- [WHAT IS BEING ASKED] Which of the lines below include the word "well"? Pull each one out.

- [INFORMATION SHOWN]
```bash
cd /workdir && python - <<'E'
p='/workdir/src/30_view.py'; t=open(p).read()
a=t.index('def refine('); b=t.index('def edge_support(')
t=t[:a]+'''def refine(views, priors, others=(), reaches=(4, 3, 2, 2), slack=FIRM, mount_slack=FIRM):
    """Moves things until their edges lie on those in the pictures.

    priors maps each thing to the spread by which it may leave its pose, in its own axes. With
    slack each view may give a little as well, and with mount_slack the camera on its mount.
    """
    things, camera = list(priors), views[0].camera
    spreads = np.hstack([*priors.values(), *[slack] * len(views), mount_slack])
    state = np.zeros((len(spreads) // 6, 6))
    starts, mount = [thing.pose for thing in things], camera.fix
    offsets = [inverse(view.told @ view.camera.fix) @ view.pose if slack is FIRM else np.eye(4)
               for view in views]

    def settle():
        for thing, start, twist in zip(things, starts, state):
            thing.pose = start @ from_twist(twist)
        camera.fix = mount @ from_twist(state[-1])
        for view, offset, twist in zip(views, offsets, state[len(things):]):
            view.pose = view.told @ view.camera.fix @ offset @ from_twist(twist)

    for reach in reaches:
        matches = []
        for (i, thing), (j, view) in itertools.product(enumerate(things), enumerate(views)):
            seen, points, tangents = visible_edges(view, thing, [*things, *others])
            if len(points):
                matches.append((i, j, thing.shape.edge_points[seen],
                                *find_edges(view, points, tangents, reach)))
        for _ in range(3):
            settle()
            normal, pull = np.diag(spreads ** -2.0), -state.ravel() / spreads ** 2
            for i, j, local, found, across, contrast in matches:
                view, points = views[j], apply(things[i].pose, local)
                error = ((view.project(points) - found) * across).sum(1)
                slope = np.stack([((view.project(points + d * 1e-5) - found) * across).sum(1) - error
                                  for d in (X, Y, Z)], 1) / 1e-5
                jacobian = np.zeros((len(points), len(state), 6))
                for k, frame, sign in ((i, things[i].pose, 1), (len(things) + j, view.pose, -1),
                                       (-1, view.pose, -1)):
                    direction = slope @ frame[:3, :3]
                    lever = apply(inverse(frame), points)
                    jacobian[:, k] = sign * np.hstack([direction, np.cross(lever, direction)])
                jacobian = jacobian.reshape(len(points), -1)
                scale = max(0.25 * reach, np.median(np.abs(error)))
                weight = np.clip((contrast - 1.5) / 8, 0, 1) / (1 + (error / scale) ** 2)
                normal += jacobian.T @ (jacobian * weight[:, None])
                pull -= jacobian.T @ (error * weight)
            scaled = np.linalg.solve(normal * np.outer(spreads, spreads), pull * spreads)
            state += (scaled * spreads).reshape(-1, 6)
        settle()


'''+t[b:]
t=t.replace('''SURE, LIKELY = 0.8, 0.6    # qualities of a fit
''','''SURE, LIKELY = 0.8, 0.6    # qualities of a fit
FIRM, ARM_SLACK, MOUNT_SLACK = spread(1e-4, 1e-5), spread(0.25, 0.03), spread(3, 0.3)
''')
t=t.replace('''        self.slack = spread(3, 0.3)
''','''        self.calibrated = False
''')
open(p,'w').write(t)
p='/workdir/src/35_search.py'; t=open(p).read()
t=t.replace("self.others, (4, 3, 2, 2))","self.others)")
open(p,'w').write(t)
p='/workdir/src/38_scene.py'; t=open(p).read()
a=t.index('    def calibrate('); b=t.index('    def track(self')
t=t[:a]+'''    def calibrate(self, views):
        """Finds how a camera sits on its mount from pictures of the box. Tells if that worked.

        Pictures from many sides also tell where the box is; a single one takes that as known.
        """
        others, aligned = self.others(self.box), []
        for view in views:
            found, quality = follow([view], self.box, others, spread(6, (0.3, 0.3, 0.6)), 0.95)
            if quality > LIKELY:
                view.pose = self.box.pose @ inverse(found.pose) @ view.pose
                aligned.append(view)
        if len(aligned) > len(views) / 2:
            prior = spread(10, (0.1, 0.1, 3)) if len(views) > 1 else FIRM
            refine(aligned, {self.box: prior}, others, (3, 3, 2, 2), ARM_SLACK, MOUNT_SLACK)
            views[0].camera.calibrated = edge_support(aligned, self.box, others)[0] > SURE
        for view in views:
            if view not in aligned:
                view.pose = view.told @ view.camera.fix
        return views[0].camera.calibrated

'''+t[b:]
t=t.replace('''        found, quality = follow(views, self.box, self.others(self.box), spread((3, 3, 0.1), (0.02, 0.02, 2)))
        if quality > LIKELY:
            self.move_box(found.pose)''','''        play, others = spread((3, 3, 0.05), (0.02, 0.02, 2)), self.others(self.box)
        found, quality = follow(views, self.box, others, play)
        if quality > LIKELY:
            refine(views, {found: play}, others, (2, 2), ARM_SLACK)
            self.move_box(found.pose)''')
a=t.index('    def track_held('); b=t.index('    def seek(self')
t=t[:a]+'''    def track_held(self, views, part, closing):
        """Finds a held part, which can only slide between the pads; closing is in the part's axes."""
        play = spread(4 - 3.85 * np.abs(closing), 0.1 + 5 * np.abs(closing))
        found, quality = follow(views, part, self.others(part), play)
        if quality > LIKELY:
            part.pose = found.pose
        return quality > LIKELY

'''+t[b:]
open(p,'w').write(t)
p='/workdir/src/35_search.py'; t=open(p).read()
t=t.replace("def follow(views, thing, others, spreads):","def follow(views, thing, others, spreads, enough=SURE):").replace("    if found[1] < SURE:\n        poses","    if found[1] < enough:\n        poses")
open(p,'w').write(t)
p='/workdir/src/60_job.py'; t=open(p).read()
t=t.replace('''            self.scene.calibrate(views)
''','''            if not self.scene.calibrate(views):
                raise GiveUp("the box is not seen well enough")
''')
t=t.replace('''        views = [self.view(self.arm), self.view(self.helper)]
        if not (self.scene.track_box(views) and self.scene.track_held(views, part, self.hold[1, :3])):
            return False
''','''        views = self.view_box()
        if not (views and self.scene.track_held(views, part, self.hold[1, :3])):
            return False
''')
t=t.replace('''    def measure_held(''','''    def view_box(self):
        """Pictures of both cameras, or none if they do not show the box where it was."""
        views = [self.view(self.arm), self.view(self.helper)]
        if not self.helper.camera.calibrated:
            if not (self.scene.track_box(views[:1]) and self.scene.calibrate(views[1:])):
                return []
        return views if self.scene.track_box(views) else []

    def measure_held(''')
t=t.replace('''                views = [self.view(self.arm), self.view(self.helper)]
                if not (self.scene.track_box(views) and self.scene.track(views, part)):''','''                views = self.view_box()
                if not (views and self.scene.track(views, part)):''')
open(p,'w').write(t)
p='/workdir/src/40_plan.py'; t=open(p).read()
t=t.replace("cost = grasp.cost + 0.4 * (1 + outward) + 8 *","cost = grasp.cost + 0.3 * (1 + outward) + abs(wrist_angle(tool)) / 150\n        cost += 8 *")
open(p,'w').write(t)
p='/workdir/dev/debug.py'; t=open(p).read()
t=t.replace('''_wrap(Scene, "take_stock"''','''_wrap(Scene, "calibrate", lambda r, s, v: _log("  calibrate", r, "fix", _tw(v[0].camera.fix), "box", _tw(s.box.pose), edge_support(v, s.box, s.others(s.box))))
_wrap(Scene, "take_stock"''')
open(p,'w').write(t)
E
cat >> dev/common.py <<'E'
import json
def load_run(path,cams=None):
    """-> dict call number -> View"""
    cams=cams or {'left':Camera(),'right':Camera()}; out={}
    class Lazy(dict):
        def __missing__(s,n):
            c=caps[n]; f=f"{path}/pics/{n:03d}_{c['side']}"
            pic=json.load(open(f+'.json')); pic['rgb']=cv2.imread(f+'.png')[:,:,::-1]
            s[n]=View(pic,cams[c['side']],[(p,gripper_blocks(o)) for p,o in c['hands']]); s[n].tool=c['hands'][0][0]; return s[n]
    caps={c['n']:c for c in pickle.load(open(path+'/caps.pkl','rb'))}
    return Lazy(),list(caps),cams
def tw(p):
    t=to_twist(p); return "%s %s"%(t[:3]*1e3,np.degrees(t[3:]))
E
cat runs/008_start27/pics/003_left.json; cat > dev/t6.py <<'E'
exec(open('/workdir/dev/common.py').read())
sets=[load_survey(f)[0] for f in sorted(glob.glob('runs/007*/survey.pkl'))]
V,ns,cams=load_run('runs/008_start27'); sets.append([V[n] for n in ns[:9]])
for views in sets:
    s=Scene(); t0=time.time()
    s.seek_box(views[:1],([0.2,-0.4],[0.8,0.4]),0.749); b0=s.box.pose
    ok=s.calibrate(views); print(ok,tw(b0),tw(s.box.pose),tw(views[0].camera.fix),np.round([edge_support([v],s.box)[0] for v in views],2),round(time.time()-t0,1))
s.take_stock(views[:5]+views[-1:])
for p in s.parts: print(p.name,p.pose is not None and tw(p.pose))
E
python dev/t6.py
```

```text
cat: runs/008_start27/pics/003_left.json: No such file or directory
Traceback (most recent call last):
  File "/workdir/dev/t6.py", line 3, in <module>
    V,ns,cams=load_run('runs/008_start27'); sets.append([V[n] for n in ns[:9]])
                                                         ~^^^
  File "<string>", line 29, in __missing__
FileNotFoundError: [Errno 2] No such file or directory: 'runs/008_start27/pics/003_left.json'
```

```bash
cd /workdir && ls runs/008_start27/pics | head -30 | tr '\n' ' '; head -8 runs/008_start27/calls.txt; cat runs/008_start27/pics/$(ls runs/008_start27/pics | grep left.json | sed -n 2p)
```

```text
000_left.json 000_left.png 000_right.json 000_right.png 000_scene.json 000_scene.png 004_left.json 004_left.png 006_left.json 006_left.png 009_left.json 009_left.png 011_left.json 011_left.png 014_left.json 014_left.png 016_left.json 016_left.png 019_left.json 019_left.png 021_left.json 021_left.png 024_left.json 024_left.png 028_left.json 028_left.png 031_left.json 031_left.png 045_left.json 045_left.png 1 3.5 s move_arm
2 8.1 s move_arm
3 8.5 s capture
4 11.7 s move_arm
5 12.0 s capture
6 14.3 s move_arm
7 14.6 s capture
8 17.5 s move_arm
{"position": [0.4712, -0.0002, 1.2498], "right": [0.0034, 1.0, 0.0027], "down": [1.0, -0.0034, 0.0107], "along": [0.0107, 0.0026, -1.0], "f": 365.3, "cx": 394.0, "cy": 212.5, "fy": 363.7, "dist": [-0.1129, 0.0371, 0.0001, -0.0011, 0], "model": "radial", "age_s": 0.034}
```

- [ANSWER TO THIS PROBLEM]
    slack each view may give a little as well, and with mount_slack the camera on its mount.
                raise GiveUp("the box is not seen well enough")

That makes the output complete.